Dr. Carl White Explores How Obesity Is Connected to Changes in Arteriolar Function

An Investigator in the Center for Cancer Cell Biology, Immunology and Infection is homing in on the cellular and molecular mechanisms of obesity.

The United States leads developed nations in obesity with the rate of disease at 40 percent for adults and nearly 20 percent for children and adolescents, according to the Centers for Disease Control. Medical care costs for the many chronic conditions associated with obesity, including Type 2 diabetes, high blood pressure, cardiovascular disease and cancer, were estimated at $147 billion in 2008 dollars. The CDC adds to that estimate annual losses of productivity between $3 billion and $6 billion.

While the nation searches for prevention, treatment and policy solutions to the public health crisis, RFU Associate Professor of Physiology and Biophysics Carl White, PhD, is searching at the molecular level to discover how obesity, and the chronic inflammation it unleashes, may strangle the body’s smallest blood vessels, causing a cascade of serious health issues.
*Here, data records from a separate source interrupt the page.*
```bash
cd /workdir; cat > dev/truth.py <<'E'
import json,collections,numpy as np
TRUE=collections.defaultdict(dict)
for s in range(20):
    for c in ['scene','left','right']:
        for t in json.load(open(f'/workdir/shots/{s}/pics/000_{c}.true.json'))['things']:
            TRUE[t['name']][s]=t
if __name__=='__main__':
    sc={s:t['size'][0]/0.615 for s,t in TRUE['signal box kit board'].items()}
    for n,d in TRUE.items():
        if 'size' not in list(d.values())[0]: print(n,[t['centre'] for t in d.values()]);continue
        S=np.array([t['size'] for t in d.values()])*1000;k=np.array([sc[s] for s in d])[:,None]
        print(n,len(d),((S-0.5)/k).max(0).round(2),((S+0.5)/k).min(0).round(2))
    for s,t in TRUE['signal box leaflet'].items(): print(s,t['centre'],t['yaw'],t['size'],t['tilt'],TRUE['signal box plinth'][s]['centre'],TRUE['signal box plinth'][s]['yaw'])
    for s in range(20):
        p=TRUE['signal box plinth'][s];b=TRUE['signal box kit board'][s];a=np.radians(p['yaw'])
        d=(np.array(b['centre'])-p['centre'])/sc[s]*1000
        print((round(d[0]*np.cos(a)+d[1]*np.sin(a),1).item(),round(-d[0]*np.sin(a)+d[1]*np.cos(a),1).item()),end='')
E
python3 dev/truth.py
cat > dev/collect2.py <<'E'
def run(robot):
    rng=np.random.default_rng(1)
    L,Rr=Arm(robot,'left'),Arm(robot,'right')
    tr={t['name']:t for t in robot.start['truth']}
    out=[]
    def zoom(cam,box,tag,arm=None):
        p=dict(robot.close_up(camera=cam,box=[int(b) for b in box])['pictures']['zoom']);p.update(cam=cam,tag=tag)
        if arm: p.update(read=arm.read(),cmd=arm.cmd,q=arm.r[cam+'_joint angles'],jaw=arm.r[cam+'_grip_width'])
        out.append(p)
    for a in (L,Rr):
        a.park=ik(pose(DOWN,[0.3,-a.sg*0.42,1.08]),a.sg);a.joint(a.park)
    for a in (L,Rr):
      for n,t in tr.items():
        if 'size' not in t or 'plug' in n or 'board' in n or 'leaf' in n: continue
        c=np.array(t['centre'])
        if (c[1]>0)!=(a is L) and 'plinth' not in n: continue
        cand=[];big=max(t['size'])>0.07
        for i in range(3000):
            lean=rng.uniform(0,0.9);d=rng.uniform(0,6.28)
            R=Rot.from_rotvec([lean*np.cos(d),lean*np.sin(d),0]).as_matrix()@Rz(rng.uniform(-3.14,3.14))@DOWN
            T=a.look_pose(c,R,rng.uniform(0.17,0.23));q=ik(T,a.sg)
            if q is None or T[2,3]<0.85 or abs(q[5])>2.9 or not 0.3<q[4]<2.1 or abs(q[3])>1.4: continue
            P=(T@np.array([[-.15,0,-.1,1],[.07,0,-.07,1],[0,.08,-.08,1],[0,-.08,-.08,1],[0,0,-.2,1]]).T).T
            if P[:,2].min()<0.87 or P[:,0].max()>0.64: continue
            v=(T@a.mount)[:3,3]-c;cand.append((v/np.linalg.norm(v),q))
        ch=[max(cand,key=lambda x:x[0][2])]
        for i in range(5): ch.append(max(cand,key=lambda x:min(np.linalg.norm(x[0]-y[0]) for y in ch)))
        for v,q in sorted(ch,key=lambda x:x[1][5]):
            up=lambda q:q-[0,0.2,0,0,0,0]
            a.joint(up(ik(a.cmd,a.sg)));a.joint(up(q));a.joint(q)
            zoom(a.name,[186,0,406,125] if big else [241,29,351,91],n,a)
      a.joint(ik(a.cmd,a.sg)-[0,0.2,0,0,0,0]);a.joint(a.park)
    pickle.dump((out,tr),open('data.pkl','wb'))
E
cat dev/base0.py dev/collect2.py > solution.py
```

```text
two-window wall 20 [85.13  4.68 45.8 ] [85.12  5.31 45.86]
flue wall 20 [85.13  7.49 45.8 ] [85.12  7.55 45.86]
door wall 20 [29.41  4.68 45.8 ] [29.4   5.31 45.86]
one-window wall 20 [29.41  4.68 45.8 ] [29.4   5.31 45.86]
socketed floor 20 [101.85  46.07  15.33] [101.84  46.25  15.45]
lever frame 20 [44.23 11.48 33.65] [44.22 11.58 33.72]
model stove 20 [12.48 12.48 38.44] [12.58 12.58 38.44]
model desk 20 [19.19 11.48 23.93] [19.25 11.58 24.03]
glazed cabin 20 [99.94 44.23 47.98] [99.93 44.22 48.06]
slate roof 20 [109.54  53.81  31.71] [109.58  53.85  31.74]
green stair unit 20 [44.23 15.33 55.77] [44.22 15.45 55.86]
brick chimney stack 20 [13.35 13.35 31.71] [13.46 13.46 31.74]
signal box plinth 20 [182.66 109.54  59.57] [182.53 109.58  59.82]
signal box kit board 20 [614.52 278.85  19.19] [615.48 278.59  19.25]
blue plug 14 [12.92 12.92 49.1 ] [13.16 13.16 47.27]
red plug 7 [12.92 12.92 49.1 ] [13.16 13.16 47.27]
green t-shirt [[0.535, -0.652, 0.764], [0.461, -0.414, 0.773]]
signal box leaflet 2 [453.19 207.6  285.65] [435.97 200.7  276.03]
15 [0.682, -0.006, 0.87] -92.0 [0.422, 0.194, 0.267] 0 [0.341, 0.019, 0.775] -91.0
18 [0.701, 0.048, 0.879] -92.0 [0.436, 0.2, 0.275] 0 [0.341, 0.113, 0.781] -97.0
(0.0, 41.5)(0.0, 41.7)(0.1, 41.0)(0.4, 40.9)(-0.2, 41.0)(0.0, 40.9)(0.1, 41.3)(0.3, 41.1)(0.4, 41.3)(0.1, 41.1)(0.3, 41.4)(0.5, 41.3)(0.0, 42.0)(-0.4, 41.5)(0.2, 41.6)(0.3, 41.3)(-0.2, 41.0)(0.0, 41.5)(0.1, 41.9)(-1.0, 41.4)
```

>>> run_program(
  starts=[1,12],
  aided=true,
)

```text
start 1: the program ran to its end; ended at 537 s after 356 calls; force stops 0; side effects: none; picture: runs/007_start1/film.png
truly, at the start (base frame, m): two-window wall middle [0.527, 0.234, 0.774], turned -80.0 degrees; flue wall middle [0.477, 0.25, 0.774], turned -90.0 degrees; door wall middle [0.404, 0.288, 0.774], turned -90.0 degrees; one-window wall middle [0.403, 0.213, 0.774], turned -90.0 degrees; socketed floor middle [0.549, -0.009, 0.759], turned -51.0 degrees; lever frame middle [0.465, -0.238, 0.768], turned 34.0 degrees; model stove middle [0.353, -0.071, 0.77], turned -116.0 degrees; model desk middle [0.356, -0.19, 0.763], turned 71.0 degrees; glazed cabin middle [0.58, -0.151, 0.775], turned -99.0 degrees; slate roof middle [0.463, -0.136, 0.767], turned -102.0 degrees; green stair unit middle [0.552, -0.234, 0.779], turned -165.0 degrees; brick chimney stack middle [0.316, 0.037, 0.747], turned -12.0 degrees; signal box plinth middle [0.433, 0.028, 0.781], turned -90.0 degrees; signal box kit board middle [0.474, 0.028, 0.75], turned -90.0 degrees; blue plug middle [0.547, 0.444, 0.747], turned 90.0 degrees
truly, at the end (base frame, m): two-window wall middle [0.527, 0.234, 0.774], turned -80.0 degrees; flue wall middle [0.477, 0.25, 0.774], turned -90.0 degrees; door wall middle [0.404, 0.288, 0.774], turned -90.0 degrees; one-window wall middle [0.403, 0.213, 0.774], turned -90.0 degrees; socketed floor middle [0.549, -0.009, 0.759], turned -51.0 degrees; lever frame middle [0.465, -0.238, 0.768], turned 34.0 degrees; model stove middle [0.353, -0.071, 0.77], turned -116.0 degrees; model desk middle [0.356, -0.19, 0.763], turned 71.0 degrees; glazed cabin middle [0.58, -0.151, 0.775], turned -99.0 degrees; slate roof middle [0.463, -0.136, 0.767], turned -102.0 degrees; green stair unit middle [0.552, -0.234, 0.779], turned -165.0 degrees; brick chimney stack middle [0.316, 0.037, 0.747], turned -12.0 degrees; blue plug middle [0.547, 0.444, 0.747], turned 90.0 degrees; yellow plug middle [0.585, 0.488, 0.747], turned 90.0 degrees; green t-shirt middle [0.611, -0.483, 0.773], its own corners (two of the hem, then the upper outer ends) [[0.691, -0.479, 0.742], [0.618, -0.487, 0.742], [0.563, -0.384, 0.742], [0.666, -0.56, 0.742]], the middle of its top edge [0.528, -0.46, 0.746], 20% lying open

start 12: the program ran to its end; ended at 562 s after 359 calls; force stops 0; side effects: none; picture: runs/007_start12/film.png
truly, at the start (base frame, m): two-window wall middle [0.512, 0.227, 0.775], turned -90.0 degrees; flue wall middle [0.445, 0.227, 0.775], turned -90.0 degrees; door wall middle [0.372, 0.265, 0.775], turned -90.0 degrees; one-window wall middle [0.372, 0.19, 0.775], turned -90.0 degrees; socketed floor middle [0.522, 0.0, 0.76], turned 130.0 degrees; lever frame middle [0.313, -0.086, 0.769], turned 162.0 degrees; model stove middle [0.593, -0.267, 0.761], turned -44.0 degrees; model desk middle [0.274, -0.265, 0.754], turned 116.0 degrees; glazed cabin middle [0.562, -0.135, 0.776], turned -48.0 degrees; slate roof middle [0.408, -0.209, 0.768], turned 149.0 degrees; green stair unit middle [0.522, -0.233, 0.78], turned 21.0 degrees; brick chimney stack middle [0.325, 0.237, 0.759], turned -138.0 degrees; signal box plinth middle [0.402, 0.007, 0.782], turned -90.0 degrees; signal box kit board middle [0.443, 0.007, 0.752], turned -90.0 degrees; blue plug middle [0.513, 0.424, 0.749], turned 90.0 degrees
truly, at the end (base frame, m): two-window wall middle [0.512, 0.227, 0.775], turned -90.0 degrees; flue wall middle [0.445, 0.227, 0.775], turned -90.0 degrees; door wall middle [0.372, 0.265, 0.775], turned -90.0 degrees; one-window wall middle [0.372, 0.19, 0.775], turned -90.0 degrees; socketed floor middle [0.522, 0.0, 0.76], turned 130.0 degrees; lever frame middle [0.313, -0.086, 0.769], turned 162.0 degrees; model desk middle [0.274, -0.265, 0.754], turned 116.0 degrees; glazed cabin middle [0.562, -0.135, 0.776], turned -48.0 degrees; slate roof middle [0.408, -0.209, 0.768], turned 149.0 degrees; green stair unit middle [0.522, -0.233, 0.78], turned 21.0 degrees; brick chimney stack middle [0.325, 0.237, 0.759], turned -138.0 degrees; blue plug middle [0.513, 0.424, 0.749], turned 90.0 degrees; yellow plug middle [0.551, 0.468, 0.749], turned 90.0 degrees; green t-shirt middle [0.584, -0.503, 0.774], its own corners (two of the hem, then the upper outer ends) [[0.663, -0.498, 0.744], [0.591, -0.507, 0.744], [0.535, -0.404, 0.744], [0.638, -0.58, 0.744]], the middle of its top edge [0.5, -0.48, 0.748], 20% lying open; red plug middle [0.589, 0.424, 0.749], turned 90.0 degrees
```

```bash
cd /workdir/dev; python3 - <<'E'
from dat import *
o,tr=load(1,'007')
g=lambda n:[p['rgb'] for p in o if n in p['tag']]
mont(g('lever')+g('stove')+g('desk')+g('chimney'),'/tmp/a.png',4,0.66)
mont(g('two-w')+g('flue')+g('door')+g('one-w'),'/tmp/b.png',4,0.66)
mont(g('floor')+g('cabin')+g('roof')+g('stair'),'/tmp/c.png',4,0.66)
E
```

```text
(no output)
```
“I’m always struck that one of the first pathological manifestations of obesity is dysfunction in tiny blood vessels — the arterioles of the microvasculature,” Dr. White said. “This can be seen in obese children, well before we see any other of the more familiar pathological signs of disease like insulin resistance or hypertension. Right up front, we see a change in how small blood vessels function. So our big question is: How is obesity connected to changes in arteriolar function?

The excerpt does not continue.